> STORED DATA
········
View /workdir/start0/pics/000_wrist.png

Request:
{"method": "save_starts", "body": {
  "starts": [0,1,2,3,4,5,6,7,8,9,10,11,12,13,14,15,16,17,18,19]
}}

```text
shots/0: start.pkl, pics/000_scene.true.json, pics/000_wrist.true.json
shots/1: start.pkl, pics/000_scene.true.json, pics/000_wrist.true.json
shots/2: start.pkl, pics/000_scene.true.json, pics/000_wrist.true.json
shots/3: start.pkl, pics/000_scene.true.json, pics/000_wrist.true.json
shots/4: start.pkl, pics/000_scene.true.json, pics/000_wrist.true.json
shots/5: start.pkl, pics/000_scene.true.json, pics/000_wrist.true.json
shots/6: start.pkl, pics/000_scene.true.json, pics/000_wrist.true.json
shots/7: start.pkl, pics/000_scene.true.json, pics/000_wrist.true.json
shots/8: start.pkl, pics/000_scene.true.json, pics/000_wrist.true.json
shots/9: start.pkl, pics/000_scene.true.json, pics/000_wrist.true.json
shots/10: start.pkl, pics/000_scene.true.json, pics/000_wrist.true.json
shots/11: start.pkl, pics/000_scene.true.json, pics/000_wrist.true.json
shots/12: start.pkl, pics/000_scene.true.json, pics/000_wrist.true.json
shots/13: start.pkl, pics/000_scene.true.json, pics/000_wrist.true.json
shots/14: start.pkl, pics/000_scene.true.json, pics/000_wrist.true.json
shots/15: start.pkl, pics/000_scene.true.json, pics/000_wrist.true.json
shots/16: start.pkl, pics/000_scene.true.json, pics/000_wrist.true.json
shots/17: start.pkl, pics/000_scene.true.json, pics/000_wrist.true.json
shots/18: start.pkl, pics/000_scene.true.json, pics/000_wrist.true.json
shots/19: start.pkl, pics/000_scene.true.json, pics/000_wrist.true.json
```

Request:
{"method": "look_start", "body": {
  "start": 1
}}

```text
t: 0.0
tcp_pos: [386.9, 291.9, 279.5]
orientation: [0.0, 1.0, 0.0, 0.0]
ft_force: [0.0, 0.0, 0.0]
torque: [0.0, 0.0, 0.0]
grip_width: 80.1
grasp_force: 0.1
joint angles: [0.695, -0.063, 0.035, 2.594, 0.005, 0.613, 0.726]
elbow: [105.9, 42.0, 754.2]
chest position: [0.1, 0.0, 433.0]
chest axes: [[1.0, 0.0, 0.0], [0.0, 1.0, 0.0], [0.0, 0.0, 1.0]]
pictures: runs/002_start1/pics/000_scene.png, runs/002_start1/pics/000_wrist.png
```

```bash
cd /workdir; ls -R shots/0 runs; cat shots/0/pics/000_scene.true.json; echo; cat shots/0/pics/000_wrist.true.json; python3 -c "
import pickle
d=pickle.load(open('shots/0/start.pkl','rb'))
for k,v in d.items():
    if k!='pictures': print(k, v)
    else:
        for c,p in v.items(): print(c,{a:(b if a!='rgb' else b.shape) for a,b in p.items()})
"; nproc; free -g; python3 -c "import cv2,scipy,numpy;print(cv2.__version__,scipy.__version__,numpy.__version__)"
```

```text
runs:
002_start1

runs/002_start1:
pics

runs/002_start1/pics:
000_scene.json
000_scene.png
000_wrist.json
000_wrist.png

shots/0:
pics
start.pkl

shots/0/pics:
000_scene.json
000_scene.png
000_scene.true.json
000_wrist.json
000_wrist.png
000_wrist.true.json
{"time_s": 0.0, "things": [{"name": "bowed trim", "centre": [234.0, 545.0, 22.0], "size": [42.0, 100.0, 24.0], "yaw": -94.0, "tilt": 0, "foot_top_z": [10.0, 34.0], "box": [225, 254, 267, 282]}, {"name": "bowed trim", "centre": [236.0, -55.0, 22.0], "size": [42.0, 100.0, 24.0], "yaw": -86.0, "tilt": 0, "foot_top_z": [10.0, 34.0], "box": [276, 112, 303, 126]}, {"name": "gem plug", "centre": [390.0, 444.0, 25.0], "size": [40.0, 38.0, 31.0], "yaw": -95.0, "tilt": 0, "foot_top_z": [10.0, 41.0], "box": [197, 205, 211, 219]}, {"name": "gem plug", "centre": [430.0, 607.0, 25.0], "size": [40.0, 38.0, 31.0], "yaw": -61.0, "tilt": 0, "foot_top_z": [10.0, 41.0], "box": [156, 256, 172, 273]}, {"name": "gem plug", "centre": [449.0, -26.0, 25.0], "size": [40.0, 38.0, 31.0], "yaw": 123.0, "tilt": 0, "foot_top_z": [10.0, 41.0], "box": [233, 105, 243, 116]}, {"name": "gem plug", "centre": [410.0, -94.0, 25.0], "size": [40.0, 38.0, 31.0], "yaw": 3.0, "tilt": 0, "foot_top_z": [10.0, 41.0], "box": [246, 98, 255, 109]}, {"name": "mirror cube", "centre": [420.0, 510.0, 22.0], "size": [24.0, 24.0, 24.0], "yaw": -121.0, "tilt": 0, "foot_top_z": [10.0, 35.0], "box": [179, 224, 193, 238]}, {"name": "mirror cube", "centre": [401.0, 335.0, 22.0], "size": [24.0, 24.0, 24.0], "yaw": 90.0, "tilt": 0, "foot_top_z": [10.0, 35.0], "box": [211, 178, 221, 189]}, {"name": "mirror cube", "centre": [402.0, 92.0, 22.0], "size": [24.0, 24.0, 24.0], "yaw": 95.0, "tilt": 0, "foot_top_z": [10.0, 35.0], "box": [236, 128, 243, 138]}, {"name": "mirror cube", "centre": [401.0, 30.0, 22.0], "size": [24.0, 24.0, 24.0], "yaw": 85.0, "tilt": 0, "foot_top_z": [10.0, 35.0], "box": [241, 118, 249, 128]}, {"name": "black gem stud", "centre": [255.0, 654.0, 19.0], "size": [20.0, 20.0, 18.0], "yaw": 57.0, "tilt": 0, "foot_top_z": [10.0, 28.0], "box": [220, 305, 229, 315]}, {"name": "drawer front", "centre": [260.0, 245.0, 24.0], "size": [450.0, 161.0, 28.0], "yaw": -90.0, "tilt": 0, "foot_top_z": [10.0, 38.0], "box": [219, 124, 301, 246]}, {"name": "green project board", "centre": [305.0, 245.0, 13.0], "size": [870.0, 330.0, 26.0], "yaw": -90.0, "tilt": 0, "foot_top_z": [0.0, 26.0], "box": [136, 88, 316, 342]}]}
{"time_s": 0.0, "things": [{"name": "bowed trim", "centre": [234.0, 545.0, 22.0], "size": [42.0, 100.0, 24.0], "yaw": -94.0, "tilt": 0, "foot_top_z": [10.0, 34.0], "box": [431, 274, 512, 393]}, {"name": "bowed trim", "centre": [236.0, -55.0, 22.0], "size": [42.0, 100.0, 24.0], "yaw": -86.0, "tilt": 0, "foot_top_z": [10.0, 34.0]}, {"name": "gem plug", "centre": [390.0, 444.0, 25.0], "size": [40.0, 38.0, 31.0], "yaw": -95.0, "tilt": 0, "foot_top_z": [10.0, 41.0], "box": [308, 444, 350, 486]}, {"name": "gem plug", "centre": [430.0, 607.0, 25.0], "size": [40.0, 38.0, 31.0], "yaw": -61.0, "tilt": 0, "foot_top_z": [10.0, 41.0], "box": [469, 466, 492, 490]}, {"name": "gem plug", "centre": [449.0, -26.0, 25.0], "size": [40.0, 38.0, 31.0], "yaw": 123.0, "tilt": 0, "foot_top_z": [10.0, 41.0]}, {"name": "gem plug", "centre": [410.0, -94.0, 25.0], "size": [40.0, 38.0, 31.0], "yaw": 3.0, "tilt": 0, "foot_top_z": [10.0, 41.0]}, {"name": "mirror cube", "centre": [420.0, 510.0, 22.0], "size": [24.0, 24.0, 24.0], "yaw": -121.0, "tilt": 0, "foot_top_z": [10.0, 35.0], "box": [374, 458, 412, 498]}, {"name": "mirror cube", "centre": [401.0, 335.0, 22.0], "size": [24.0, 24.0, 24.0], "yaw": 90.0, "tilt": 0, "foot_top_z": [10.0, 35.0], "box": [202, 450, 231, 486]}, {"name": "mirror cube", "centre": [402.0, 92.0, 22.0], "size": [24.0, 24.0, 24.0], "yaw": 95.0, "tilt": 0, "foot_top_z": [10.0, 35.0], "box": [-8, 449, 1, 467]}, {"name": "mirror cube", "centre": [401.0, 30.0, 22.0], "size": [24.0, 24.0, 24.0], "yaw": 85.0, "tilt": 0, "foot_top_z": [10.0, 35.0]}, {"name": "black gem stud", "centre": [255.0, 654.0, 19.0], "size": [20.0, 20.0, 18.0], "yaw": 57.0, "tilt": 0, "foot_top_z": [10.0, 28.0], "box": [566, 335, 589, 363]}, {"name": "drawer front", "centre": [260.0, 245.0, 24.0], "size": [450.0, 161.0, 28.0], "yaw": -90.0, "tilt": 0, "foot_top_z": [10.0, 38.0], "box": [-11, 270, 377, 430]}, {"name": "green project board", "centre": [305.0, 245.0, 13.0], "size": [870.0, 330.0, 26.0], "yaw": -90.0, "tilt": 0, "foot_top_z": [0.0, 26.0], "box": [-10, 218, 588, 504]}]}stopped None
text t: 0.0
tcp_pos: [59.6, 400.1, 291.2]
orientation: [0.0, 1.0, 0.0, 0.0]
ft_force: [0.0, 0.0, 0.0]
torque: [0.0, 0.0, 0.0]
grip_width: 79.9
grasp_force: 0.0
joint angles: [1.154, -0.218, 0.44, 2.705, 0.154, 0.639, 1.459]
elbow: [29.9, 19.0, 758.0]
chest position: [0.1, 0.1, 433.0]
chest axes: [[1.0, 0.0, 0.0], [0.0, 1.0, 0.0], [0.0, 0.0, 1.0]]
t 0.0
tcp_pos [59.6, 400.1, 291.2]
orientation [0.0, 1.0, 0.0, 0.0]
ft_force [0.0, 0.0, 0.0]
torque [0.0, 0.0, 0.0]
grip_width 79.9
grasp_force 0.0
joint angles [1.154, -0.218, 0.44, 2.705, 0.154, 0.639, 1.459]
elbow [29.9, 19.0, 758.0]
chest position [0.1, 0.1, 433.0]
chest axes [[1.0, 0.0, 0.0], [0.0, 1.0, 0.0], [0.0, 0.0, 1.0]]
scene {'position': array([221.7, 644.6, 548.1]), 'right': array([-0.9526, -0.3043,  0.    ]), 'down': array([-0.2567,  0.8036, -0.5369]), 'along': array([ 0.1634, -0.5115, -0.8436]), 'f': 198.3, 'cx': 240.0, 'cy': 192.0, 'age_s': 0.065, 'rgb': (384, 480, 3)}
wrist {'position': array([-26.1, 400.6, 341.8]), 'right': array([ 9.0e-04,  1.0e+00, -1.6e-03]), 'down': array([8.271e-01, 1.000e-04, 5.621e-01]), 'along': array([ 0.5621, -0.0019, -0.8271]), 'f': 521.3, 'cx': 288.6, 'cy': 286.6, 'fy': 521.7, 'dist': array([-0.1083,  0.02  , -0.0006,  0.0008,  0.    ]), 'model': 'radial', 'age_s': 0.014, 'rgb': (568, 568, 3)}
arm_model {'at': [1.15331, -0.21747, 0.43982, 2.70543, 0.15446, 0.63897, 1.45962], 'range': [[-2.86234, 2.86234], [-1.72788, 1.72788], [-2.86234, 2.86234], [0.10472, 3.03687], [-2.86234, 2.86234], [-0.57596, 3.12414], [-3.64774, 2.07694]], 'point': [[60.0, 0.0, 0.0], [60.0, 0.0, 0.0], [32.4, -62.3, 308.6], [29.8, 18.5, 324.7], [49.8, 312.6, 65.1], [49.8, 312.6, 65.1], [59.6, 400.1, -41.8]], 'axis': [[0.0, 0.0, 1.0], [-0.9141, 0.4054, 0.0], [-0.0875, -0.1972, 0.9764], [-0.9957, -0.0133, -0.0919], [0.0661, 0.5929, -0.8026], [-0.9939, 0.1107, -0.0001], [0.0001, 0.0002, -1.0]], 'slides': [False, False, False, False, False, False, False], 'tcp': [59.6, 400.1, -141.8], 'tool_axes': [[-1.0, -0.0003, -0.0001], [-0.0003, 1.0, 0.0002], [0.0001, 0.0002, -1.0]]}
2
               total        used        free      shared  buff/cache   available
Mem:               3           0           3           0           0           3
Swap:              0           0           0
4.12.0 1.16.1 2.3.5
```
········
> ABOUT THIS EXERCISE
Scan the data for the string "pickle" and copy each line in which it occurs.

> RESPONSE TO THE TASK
import pickle
d=pickle.load(open('shots/0/start.pkl','rb'))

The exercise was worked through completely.